Step 3: Enter the role ARN in Terracotta
- After creating the role, copy its ARN — it looks like:
arn:aws:iam::YOUR_ACCOUNT_ID:role/TerracottaSDKExecutionRole - In the Terracotta UI, open the repository you want to configure.
- Go to the Credentials & Environment tab.
- Enter the Role ARN in the IAM Role field.
- Enter your ExternalId in the External ID field (if you added the condition above).
- Add the
AWS_DEFAULT_REGIONenvironment variable for your primary region. - Save. Terracotta will call
sts:AssumeRoleat the start of each drift or plan run and use temporary credentials for that session.
Verifying the Setup
Trigger a drift check from any open pull request by commenting tc:drift, or enable drift detection auto-run from the repository Overview tab. If credentials are valid, results appear as a GitHub Check Run or GitLab commit status within a few minutes.

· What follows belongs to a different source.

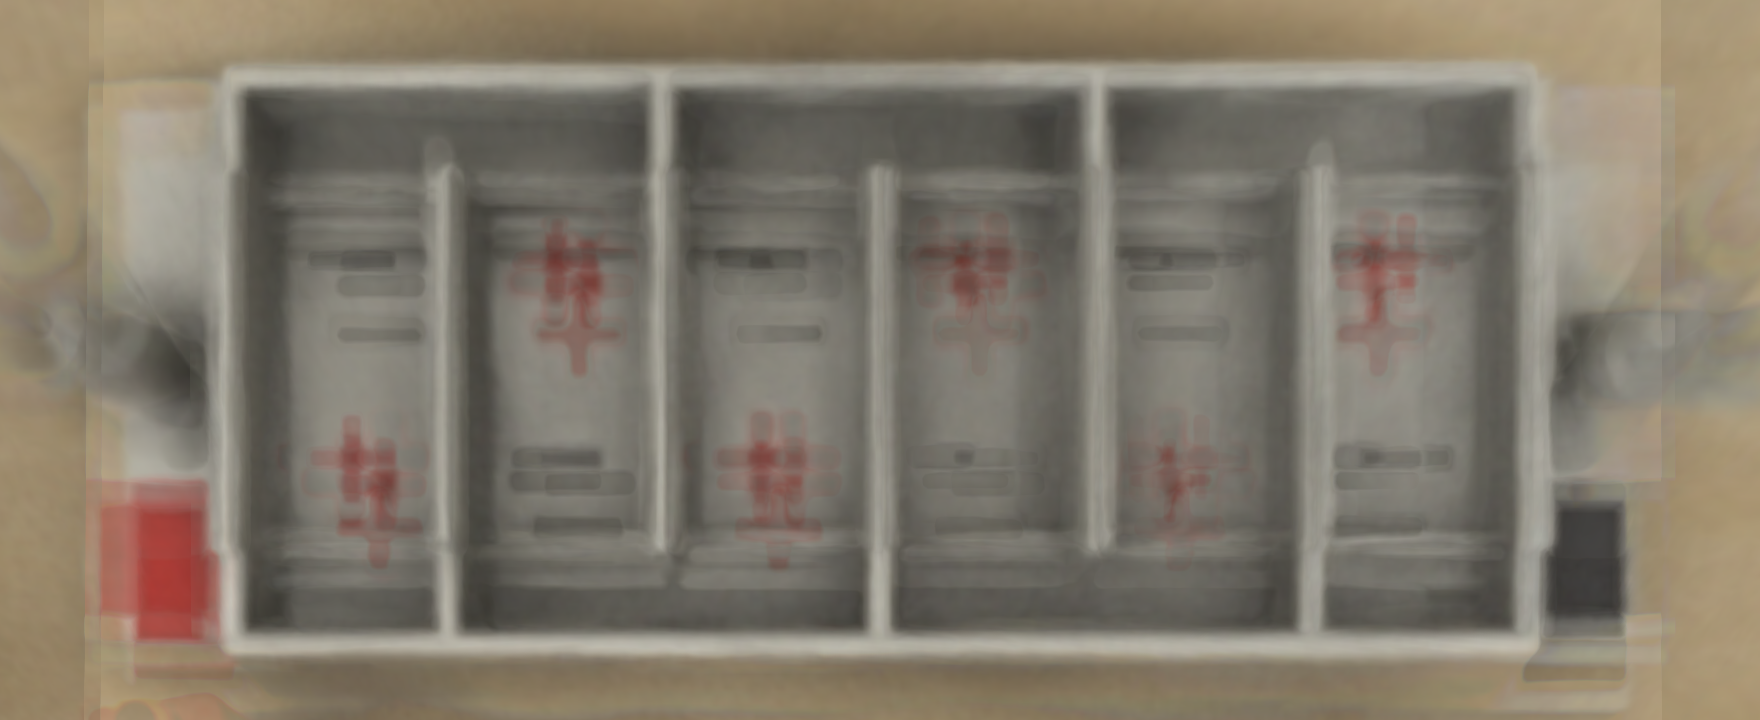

If you see AccessDenied errors in Terracotta's output, the specific missing action will be listed — add it to the TerracottaDriftReadOnly policy and retry.
Additional Notes
- Least privilege by design: This policy grants only read operations (
Describe*,Get*,List*,Search*,Head*). No write, delete, or mutation actions are included. - No Terraform required: Terracotta fetches state directly from S3 and calls AWS APIs natively — it does not run
terraform planfor drift detection. - Two credential sets for state + resources: If your Terraform state file is stored in a different AWS account from your managed resources, configure one set of credentials for the S3 bucket and a separate role ARN for resource inspection.
- Monitoring: Enable AWS CloudTrail for the IAM user or role to audit all API calls Terracotta makes.
- Temporary credential TTL: For Option B, assumed role sessions default to 1 hour. This is sufficient for a drift run and automatically refreshed on the next check.